Dans son musée, les enfants ne jouent pas seulement avec les jouets, ils apprennent également à en fabriquer certains. Parfois, Vinh invite même des artistes originaires de ces pays pour raconter des anecdotes intéressantes sur l’origine de ces jeux folkloriques. Il s’agit d’un processus pédagogique complet permettant aux enfants de jouer et de se divertir, mais aussi de réfléchir et de comprendre de manière poussée leur propre histoire à travers celles d’un objet aussi anodin qu’un jouet.

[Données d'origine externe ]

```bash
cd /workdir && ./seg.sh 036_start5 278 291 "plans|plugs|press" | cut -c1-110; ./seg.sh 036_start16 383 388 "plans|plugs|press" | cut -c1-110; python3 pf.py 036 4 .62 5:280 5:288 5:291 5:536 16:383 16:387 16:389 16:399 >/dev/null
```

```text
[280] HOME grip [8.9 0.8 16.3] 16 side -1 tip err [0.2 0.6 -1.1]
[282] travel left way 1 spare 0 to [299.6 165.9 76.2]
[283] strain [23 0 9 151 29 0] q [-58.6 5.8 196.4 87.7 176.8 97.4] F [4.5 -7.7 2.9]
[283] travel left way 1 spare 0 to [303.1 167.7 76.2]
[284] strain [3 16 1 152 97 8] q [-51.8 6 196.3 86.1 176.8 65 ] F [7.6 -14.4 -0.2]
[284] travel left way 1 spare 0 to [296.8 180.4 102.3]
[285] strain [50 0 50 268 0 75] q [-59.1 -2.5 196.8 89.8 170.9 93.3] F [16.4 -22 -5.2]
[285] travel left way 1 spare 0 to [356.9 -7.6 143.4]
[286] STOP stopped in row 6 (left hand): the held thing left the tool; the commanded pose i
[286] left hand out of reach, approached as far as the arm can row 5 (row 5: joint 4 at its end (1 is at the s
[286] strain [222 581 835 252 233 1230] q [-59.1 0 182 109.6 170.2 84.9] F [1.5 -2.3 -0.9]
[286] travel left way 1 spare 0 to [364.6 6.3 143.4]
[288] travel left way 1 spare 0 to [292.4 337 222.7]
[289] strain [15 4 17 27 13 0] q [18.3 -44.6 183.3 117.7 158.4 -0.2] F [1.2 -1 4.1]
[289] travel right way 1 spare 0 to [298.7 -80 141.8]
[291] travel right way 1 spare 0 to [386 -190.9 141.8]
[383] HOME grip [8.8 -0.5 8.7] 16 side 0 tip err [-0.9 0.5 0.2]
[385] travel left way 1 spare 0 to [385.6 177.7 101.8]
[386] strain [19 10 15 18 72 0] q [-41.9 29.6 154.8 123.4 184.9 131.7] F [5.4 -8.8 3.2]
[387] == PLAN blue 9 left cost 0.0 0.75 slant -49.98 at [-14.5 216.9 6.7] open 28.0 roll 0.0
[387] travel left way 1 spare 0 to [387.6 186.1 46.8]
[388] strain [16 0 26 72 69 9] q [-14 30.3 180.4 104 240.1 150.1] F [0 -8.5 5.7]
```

"La communauté de l’ASEAN possède une réserve riche de jouets folkloriques et certains d’entre eux présentent des similitudes. Par exemple, beaucoup de pays possèdent le jeu des cases, mais ses règles diffèrent d’un pays à l’autre", a estimé Vinh.

"Ce musée n’était pas seulement une idée créative isolée, mais également le reflet de la pensée du défunt roi Bhumibol Aduljadej. De son vivant, le roi a en effet toujours encouragé les jeunes enfants à se familiariser avec les jeux traditionnels thaïlandais et asiatiques car, selon lui, c’était le meilleur moyen d’éduquer les jeunes", a déclaré Waraphan Chaichanasiri - responsable du ministère thaïlandais de la Culture.

Dans l’avenir, Vinh souhaite recevoir davantage de coopérations et de soutiens de la part d’individus, d’artisans et d’organisations des pays d’Asie du Sud-Est afin d’enrichir ses collections, pour continuer de voir l’émerveillement dans les yeux des enfants.